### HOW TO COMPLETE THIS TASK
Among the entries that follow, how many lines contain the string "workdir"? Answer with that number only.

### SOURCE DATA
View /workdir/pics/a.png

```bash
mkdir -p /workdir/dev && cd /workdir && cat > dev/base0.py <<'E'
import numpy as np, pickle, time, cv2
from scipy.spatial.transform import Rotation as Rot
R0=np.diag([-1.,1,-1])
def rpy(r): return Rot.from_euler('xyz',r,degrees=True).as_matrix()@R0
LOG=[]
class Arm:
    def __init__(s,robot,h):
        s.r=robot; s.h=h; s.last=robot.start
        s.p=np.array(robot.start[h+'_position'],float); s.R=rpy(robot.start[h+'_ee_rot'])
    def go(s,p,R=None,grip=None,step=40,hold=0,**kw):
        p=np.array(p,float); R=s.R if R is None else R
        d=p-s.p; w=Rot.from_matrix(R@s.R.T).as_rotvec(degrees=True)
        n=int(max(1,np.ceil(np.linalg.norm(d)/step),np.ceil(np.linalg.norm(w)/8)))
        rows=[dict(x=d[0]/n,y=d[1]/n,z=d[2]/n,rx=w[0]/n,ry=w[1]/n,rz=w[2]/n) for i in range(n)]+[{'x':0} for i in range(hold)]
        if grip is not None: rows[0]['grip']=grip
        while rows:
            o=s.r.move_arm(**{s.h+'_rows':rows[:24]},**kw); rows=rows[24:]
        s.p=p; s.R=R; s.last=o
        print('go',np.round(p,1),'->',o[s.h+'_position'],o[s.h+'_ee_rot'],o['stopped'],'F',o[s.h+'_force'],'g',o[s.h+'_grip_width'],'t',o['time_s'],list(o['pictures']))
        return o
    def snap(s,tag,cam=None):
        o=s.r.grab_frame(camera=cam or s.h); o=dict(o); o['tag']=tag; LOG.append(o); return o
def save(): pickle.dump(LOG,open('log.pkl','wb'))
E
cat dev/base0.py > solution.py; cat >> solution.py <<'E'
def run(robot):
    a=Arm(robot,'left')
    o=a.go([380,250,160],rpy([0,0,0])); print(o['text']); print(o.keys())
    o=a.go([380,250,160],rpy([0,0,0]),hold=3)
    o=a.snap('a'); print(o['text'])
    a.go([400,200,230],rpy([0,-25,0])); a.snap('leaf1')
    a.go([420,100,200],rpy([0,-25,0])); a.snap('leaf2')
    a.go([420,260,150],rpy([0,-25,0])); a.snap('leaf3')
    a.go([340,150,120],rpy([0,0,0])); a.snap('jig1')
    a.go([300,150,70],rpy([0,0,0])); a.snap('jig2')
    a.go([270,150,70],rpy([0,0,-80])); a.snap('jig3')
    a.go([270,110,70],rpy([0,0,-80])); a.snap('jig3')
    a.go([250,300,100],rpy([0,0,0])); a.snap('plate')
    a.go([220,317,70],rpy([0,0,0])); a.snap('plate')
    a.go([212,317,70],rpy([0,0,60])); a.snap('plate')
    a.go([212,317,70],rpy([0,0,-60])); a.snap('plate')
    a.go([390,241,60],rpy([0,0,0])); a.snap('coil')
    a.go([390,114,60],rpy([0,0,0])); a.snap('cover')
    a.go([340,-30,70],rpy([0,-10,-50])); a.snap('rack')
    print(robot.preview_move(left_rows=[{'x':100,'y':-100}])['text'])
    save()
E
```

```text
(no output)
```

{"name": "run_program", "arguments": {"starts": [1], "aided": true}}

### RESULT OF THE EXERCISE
2